Anyway, no, I did not give the water to Catorze; had I done so, he would have started refusing regular tap water and gone on thirst strike until I provided him with a regular supply Actiph alkaline ionised water at £1.49 for 600ml. The water was gifted to Cat Daddy’s tomato plants outside, and I thanked God and all his angels above that this wasn’t any worse: I once caught Catorze’s big brother Luther chewing on my electric toothbrush, in the place where I had left it charging up a zillion times before.
How many more ways can they create, to annoy the merde out of us? And, no, that wasn’t supposed to be a challenge.
We have two types of glove in our stash of Catorzian thyroid-medicating supplies: plastic ones and latex ones. I am in the habit of referring to them all as “plastic gloves” when describing administering the meds but, in fact, we have a mix of both.
Until now, I have only used the latex ones and, as you know, Louis Catorze said “Non” to the whole procedure. However, on the first and only day that I switched to a plastic glove, it was a clear “HELL, non”. Just when I thought that perhaps the little sod might be getting used to the whole process, he writhed and kicked more than ever before.
Oh dear.
This is a level of detail that I hadn’t quite anticipated. Who knew that the GLOVE MATERIAL would make a difference? But clearly something about the texture of the plastic, or perhaps the way it rustled, was objectionable to Catorze. And we can’t have that.
Left: nope. Right: a more emphatic nope.
So, as from now, it will be latex gloves only, and the plastic ones will be used by Cat Daddy for his bike repairs, and by me for dyeing my hair.
There are many things that I love about Brentford. However, the best thing of all is the fact that you can ask for help anytime, and there are always people willing to offer it.
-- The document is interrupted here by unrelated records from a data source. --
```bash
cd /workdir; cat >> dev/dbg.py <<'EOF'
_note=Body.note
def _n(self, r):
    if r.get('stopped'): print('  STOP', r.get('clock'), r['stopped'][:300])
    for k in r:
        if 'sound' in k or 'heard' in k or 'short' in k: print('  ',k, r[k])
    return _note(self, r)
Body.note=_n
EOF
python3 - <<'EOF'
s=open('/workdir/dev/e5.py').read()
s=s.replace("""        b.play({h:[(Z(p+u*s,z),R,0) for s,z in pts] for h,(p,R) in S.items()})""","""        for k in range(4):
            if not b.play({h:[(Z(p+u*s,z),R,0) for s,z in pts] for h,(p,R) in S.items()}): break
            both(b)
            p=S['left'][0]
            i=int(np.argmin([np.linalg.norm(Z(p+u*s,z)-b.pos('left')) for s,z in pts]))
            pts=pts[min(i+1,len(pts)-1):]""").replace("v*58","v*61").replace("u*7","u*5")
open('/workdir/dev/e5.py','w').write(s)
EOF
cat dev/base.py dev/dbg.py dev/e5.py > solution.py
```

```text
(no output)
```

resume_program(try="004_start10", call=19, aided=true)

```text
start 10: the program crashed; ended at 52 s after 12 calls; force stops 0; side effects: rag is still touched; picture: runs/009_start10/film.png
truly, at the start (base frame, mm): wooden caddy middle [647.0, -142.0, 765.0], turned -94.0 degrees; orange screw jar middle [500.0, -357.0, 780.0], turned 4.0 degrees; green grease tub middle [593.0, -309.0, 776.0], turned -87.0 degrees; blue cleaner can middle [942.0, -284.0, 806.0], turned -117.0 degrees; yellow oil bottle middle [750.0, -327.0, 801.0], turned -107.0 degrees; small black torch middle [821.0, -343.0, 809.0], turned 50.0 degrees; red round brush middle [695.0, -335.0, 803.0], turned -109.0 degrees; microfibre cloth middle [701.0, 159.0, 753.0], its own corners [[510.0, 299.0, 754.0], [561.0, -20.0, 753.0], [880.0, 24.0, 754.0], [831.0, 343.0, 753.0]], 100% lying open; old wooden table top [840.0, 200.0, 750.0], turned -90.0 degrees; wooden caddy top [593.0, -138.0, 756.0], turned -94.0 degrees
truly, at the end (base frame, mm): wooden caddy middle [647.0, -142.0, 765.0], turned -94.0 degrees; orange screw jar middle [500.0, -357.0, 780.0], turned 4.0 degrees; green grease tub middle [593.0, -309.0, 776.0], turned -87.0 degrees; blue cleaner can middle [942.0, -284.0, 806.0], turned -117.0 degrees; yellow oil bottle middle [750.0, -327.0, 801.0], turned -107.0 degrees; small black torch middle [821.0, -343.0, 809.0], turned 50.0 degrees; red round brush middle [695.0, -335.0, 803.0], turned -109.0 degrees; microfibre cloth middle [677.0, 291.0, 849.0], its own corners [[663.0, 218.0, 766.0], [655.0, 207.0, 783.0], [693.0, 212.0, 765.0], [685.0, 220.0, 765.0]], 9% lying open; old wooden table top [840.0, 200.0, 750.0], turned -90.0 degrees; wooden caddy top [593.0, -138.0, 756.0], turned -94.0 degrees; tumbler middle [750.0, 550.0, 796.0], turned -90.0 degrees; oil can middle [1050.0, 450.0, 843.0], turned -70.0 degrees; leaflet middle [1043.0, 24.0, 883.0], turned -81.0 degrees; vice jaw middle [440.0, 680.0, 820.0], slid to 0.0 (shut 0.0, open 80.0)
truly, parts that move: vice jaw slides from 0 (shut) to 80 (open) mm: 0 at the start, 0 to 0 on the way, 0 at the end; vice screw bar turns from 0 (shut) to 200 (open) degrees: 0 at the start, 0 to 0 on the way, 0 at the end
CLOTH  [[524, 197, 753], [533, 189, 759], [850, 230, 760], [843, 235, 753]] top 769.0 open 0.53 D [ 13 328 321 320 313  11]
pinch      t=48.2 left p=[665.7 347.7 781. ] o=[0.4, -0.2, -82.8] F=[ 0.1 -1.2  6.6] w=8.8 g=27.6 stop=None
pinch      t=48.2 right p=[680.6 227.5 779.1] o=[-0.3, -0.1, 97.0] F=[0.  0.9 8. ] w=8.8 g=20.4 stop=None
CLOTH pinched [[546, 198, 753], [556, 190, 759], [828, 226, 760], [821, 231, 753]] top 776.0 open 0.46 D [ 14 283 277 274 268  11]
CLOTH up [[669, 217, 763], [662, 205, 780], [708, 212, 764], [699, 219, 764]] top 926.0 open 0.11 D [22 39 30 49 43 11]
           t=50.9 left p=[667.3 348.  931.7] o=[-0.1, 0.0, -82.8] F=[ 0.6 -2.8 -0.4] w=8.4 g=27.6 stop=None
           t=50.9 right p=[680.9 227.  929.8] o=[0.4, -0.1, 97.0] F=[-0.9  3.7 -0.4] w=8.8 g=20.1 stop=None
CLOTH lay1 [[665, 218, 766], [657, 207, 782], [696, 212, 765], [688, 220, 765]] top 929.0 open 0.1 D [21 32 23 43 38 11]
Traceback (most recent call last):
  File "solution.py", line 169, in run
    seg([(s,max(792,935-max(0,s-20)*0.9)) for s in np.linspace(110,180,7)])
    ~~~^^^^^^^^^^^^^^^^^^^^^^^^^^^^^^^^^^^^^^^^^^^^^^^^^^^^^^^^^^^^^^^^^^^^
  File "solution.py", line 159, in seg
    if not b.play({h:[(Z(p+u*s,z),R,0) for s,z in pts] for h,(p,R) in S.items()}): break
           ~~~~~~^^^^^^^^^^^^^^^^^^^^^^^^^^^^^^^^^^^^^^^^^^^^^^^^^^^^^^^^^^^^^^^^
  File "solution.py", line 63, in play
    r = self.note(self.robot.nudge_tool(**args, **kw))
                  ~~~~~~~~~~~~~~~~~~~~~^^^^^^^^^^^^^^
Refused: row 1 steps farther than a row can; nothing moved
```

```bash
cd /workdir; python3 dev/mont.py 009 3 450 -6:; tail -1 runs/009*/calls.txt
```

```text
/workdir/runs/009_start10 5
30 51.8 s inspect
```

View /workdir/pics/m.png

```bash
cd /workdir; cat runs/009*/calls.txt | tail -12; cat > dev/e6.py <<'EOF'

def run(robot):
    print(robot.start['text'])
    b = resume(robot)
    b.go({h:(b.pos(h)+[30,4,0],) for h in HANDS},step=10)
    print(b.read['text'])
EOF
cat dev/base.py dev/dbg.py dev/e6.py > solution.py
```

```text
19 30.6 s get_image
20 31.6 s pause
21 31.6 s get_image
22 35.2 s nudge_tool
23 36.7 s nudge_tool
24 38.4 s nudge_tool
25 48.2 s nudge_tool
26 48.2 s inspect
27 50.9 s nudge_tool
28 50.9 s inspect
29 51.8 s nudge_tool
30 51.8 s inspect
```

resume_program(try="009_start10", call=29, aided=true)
Not long ago, the post below appeared on one of our neighbourhood social media groups. Now, I have seen some weird cat posts in my time (in fact, I’m usually the one posting them). But this one really is something special:
No funny stuff? You sure about that? (Picture from Facebook, taken by Coco’s Cat Daddy.)
Firstly, why would Coco insist specifically on bikini elastic, instead of just playing with any old random elastic? But then cats are like that. I happen to live with one who won’t eat jamón Serrano because it’s not as nice as jamón Ibérico, so I’m in no position to question their demands.
Also, Coco simply doesn’t look like an elderly cat in this photo, and that made me somewhat suspicious. I don’t know why anyone would use a photo of a random cat to try to elicit bikini elastic from people, but it’s probably still not the strangest thing that someone in my town has done.
I don’t wear bikinis so I wasn’t able to help this cat in need. However, Coco wasn’t short of respondents who were happy to donate theirs. One even offered to meet Coco’s human at Pets at Home to conduct the transaction, as if a pet-themed meeting point somehow made the whole thing less weird. (It doesn’t.)
I hope that Coco will be very happy with her new playthings. And, if you’re passing through TW8 and you happen to see people warily exchanging packages in dark alleyways, we can explain.